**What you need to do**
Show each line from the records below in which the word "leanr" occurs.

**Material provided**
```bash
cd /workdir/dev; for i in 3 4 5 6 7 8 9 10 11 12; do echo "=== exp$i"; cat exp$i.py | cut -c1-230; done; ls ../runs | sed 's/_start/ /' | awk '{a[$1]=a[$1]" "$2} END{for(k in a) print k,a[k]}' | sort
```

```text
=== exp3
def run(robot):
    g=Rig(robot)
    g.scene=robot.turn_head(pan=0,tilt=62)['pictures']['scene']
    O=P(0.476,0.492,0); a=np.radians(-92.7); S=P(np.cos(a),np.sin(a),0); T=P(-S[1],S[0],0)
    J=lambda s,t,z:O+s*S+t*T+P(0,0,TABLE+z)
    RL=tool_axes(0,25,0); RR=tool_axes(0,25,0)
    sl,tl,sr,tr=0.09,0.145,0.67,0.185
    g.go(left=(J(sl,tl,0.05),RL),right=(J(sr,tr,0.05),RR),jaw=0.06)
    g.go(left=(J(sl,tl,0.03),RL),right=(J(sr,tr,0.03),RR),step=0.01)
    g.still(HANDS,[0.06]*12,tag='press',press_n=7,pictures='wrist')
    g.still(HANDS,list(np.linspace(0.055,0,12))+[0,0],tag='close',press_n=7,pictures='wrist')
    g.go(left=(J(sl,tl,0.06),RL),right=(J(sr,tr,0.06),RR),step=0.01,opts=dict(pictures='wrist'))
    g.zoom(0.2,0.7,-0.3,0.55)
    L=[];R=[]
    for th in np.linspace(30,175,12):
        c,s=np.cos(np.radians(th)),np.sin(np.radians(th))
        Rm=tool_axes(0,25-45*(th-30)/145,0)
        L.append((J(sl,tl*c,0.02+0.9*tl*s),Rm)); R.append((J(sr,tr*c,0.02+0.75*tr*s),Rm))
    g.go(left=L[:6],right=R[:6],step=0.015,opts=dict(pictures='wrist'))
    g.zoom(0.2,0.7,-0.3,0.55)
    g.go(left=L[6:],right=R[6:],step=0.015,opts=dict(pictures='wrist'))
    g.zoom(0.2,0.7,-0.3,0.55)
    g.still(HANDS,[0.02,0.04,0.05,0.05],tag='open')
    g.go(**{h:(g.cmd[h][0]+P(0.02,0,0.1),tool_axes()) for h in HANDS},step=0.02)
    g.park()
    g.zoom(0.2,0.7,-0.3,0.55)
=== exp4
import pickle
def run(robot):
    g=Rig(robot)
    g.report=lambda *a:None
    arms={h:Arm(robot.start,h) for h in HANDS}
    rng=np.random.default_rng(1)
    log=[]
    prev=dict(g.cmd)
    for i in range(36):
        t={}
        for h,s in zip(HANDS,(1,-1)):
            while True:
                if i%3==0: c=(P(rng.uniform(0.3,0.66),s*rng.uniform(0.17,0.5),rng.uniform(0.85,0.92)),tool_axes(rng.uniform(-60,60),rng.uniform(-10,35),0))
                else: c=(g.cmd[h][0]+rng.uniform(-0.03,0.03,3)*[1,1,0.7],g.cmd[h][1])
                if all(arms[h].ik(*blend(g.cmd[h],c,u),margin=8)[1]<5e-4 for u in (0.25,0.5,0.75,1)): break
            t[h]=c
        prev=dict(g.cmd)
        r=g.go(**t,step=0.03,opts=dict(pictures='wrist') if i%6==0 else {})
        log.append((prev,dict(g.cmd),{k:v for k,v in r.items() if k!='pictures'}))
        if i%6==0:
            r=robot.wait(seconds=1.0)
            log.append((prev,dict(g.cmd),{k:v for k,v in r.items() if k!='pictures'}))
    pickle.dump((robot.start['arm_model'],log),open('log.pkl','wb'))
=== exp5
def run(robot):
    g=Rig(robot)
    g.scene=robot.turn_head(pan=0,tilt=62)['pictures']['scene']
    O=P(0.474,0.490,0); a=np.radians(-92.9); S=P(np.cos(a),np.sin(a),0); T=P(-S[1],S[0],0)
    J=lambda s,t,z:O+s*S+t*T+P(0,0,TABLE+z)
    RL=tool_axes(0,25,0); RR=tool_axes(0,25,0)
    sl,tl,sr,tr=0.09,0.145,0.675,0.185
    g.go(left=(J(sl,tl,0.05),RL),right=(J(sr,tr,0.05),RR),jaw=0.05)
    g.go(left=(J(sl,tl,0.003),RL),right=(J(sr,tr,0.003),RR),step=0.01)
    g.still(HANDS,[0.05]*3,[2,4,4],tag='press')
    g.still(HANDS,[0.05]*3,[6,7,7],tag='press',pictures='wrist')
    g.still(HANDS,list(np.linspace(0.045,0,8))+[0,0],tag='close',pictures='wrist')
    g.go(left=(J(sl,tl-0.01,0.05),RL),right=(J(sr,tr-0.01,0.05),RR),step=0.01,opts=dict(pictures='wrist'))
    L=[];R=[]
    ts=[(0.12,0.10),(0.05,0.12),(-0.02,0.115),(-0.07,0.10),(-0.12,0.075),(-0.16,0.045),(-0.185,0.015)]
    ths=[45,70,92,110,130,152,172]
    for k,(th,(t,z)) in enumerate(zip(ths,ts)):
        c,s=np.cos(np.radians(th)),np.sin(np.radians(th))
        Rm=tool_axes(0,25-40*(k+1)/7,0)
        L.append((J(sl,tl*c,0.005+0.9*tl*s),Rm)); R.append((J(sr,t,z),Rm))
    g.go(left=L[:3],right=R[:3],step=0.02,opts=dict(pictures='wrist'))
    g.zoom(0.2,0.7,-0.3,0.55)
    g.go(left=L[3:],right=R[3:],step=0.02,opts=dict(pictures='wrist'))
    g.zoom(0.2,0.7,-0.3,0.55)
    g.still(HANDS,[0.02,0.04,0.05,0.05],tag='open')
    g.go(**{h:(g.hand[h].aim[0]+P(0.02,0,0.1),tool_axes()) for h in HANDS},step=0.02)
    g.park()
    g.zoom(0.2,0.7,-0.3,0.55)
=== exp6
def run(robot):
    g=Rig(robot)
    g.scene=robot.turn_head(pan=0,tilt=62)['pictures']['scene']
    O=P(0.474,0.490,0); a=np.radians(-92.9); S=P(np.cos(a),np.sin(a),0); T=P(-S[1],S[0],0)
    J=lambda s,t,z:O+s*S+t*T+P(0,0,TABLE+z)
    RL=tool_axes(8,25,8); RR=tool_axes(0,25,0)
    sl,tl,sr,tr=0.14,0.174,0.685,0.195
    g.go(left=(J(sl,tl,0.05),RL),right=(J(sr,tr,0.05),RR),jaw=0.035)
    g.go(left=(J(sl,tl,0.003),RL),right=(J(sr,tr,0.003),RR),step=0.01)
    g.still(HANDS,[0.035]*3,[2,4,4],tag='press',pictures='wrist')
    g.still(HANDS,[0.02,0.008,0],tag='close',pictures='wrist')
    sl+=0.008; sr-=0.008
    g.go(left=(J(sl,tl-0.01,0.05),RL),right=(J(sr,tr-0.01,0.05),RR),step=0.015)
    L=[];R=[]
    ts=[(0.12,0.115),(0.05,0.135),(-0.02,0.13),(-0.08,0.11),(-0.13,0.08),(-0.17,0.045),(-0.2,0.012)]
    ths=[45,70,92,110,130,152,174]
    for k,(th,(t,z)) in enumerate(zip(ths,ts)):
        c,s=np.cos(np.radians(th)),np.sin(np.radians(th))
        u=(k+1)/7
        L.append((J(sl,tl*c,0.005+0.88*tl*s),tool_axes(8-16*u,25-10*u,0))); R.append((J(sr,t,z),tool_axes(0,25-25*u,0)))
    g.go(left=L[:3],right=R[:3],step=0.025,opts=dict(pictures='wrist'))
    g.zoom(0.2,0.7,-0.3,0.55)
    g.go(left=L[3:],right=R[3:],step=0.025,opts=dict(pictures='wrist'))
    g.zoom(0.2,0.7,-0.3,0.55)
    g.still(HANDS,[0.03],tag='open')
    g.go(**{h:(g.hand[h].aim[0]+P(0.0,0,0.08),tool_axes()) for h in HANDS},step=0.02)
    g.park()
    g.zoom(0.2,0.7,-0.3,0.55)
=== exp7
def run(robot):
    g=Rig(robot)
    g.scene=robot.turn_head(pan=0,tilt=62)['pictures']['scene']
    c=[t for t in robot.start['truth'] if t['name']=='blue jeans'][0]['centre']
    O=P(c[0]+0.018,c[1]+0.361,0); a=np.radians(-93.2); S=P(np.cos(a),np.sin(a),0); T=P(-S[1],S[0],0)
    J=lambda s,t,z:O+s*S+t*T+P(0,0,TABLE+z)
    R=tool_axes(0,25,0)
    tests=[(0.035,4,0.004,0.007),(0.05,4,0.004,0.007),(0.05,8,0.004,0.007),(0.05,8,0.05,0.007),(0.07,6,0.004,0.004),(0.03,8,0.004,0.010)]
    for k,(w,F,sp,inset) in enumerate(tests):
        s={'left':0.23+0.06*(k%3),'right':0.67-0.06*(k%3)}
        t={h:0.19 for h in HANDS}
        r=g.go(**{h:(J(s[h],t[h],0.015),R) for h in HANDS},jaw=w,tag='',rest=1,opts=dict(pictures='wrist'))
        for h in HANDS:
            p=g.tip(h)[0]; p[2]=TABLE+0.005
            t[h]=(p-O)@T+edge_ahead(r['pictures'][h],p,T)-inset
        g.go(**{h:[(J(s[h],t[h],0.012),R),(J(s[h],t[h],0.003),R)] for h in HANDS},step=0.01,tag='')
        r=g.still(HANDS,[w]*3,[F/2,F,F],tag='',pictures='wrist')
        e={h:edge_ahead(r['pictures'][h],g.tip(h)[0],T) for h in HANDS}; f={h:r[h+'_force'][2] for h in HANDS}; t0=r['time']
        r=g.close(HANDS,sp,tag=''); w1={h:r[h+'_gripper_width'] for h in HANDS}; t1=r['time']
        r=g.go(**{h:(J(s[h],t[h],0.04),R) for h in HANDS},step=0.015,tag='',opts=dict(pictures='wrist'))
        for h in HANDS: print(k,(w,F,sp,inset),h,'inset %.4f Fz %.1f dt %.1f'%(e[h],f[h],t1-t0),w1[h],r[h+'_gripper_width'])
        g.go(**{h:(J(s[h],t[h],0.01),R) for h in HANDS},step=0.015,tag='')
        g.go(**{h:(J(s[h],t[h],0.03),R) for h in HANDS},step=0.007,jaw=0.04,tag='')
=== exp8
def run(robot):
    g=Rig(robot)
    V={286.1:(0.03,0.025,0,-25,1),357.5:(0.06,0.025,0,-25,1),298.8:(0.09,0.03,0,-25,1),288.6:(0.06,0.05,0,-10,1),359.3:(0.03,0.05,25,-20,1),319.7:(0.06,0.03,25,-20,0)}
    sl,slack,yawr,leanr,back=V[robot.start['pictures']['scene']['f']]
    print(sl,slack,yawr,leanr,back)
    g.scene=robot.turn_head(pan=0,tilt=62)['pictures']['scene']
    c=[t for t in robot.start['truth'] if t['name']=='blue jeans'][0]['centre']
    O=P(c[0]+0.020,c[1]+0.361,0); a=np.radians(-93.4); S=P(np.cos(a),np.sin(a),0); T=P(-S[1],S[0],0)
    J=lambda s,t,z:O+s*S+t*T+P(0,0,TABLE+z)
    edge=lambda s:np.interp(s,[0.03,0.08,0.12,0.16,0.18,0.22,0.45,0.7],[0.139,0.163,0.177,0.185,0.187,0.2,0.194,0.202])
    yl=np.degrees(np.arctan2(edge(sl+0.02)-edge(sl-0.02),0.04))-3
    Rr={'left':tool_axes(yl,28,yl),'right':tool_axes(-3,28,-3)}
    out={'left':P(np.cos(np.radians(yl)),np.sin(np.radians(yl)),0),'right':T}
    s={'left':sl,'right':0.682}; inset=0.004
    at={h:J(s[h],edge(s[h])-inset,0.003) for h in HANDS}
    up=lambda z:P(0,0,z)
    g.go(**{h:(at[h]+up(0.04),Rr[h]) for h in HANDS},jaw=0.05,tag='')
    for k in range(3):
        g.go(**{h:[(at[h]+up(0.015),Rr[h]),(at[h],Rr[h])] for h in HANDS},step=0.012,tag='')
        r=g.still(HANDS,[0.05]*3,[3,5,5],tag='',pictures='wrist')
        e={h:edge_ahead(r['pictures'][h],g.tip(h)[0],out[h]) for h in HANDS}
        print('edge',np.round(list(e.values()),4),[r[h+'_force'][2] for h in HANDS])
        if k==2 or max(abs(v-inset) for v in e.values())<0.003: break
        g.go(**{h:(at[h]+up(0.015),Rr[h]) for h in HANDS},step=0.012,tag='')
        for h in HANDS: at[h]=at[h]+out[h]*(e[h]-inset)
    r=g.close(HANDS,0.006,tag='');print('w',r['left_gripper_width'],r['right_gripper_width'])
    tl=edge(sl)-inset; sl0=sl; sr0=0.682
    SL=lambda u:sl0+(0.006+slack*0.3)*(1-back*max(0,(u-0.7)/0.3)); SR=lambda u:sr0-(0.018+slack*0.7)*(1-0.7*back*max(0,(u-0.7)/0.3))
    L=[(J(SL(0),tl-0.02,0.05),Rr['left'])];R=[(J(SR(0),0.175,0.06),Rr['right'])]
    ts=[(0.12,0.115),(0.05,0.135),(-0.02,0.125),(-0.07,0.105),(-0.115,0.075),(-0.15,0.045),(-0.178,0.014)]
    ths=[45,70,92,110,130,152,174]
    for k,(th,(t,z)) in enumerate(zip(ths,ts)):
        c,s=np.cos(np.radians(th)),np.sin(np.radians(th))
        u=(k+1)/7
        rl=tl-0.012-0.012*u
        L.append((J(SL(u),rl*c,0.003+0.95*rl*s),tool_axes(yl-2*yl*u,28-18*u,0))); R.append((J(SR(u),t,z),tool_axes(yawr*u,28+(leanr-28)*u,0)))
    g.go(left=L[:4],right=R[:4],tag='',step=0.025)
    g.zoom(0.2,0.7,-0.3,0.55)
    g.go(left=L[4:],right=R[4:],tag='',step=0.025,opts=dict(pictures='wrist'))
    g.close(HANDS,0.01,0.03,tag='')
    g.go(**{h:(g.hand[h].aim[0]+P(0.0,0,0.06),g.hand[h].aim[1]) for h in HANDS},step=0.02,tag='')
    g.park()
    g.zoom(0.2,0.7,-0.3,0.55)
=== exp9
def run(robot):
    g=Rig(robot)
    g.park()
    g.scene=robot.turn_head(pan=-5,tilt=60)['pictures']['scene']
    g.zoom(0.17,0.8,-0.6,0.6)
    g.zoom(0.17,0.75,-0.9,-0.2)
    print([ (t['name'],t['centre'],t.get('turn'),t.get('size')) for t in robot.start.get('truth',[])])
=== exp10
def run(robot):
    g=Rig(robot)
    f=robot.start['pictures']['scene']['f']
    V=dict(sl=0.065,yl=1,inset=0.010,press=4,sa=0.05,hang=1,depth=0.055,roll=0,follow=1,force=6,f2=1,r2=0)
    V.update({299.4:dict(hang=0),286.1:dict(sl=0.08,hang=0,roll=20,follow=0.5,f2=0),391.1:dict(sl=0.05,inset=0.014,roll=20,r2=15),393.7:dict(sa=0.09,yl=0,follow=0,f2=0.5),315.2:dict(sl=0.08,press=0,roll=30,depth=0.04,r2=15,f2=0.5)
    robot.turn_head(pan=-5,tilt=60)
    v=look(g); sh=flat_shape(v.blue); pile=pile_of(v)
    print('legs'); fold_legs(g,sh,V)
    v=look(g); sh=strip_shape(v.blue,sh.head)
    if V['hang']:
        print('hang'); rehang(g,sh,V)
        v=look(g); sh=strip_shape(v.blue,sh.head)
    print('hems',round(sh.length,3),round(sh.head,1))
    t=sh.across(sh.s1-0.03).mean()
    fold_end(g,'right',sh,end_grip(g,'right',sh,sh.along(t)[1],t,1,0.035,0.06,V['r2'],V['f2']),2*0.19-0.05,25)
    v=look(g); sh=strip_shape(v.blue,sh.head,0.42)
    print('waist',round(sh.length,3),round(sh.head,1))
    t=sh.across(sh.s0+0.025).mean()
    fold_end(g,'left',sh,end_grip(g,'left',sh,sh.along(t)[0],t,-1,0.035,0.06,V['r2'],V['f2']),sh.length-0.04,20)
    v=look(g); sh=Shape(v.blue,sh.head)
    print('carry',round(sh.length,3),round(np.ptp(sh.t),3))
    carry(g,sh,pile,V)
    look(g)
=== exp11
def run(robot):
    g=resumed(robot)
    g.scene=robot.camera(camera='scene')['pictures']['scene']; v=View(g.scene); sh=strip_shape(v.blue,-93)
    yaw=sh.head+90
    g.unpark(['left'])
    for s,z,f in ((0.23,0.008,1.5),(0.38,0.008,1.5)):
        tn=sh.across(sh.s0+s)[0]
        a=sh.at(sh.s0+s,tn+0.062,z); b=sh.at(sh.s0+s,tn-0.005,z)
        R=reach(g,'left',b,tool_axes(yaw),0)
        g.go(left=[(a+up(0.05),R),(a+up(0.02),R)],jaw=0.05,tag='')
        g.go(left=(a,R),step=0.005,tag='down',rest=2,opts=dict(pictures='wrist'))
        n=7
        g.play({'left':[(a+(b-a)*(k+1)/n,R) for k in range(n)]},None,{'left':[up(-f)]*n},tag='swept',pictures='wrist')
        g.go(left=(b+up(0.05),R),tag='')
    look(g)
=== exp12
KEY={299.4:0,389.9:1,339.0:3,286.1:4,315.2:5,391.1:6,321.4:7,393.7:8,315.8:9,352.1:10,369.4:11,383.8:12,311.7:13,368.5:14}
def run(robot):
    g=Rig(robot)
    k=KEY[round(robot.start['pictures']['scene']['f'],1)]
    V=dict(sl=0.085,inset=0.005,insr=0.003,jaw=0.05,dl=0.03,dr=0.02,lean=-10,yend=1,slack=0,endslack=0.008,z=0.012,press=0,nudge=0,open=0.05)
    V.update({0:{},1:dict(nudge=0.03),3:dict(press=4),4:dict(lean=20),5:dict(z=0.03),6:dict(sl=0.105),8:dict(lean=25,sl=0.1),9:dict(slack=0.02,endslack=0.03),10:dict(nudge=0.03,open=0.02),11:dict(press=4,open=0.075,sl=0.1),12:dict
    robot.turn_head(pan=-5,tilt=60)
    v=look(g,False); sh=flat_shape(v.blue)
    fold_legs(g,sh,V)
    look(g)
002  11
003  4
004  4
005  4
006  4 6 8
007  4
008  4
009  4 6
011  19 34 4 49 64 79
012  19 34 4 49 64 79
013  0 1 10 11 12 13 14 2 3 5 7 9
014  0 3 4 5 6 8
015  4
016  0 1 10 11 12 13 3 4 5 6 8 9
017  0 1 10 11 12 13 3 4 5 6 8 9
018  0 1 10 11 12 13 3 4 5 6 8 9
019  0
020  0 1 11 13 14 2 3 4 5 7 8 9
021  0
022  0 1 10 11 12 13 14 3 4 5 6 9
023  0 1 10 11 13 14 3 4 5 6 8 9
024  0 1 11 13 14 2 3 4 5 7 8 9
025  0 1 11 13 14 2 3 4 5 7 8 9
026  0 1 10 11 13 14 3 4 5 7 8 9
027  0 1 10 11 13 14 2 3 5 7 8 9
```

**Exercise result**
    sl,slack,yawr,leanr,back=V[robot.start['pictures']['scene']['f']]
    print(sl,slack,yawr,leanr,back)
        L.append((J(SL(u),rl*c,0.003+0.95*rl*s),tool_axes(yl-2*yl*u,28-18*u,0))); R.append((J(SR(u),t,z),tool_axes(yawr*u,28+(leanr-28)*u,0)))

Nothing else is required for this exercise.